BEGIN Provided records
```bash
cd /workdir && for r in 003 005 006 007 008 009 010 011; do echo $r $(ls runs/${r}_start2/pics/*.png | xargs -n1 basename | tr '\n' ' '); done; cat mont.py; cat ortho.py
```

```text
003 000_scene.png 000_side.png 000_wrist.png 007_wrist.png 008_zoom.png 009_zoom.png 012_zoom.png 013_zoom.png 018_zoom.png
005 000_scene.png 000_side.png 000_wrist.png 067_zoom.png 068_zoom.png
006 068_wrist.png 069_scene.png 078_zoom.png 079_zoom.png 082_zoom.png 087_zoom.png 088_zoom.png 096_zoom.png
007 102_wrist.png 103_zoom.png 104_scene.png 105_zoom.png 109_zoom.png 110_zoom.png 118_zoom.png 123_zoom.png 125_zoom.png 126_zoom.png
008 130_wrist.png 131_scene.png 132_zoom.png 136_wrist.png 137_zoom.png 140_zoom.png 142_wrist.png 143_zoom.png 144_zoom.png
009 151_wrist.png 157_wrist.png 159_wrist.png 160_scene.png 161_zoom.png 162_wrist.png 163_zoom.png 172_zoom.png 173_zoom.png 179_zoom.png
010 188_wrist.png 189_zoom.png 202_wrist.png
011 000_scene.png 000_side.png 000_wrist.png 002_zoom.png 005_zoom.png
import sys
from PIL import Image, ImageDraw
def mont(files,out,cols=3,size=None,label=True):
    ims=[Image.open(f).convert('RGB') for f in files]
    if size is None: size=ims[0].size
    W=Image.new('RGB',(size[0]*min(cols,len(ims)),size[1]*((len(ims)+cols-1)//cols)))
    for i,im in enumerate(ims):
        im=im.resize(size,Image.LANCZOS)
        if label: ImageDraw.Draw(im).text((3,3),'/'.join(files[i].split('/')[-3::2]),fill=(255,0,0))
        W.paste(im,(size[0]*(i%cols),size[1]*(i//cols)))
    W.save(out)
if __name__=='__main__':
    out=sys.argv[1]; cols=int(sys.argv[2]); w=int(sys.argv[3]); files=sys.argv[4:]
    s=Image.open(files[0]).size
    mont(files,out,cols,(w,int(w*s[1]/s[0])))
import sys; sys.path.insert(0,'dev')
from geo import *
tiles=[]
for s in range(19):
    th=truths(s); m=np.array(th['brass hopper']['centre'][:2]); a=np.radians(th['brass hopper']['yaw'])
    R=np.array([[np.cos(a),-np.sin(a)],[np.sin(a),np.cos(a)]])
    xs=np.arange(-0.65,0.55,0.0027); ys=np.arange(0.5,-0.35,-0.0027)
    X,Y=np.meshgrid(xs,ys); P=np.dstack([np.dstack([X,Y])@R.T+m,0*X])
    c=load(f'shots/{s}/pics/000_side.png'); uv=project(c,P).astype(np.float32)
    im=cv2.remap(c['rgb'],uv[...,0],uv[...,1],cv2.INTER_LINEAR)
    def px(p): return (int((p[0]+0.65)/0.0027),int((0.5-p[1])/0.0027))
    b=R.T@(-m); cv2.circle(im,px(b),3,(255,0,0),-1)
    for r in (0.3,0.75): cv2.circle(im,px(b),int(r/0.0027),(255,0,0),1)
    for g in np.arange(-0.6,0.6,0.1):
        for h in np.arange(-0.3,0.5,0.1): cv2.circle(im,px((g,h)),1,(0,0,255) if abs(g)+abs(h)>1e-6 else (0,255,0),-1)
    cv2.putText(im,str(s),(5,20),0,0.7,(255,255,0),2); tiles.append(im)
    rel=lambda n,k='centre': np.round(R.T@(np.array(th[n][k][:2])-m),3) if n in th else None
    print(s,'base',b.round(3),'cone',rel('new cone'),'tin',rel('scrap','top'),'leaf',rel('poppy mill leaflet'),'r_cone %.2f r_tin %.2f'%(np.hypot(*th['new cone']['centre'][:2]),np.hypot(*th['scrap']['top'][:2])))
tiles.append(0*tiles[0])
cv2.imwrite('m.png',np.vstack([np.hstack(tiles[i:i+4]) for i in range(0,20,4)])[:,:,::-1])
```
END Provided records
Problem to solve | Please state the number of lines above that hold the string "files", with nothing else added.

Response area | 6